Let's think about that for a while. Where does the difference between perception and reality come from? As already noted, reality is elusive in information security, full of known unknowns (have we missed any buffer overflows or XSSs; is our product being silently exploited?) as well as unknown unknowns (who knows what new attack methods those pesky researchers will come up with tomorrow?). And while you do know that security of your product improves with each identified and fixed vulnerability, you don't know where you are on the scale - there is, alas, no scale.

Perception, on the other hand, is more measurable and more manageable: you can listen to your customers and prospects to see what they think of your security - and this will, in the absence of your marketing material, largely depend on their knowledge of (1) your product's vulnerabilities and (2) publicized incidents involving your product. The former tend to frequently find their ways to public vulnerability lists - and your customers -, but the latter are more tricky: I'm confident that an overwhelming majority of break-ins are never even detected (typically: data theft), much less publicized. And for those detected, is the exploited vulnerability ever determined at all? As a result, most publicized incidents that are actually linked to vulnerable products involve self-replicating exploits (e.g., worms) that ended up in malware researchers' labs. The point being that we generally only know about incidents involving specific remotely exploitable vulnerabilities, suitable for worm-like malware. Others remain unknown.


The Hidden Danger

Developing methods for limiting exploitability is of great value. Sandboxes, ASLR, DEP and other exploit mitigation techniques do drive the cost of exploitation up, and do so for a wide range of different vulnerability types. This is good.

There is, however, a hidden danger in focusing on limiting exploitability instead of exterminating vulnerabilities. Let me illustrate with a (maybe not so) hypothetical dialog:

You: "There is a vulnerability in your product."
Vendor: "Yes, but it's not exploitable."
You: "How do you know it's not exploitable?"
Vendor: "Well, it hasn't been exploited yet."
You: "How do you know it hasn't been exploited yet?"
Vendor: "We're not aware of any related incidents. Are you?"
You: "Uhm..., no, but..."
Vendor: "Case closed."

The danger here is that replacing a determinable value (existence of a known vulnerability) with a non-determinable one (absence of exploits/incidents) when deciding whether to fix a security flaw may result in a better perception of security ("We don't know of any incidents, therefore there aren't any") but worse reality. Why? Because it opens the door to reasoning that it doesn't make sense to fix vulnerabilities if there's a second layer of defense that blocks their exploitability. And then, once someone finds a hole in this second layer of defense, there will be an array of vulnerabilities to choose from for mounting a successful attack.

So let's hope that software vendors don't have to choose between limiting exploitability and exterminating vulnerabilities, but can actually do both. (Google's Chris Evans replied to Brad on Twitter, "Unfortunately, modern security best practice is BOTH 1) sandbox and 2) find/fix bugs aggressively").
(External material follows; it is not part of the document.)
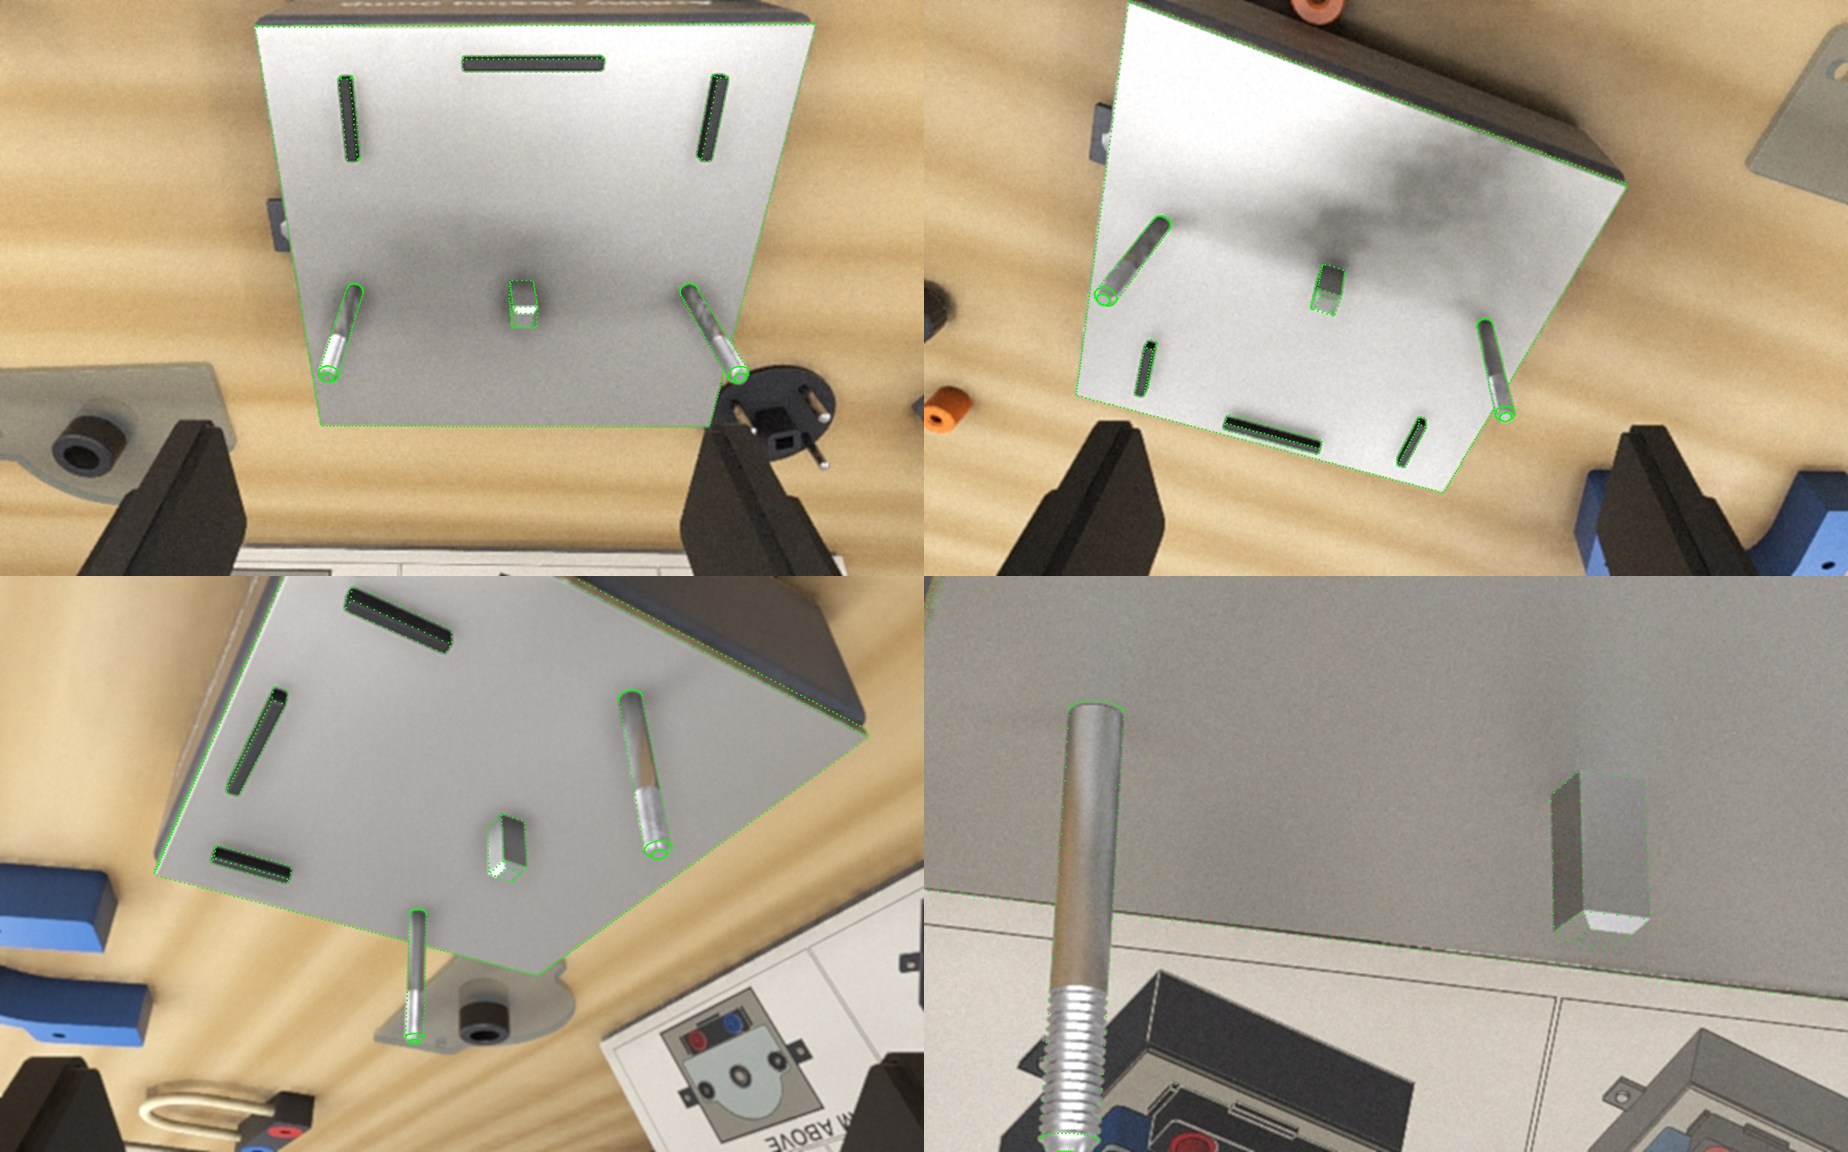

I know from personal experience that Adobe is actively finding and fixing bugs in their products in addition to making exploitation harder, so I think Brad is being misunderstood there. But as far as hacking exploit-mitigation mechanisms goes, a flaw in such mechanism is a vulnerability like any other: it allows an adversary to do something that should have been impossible. As such, it is unreasonable to expect that these vulnerabilities would not be researched, discussed, privately reported, published on mailing lists, sold and bought, and silently or publicly exploited just like others are - depending on who finds them.


P.S.: On a somewhat related note, I will present an out-of-sandbox remote exploitation of a binary planting vulnerability in Adobe Reader X at RSA Conference US on March 1st. There will be no remote shares, no WebDAV and no double-clicking on files, just pure browser-aided code execution. We notified Adobe about this bug in early January, so it won't be alive for long.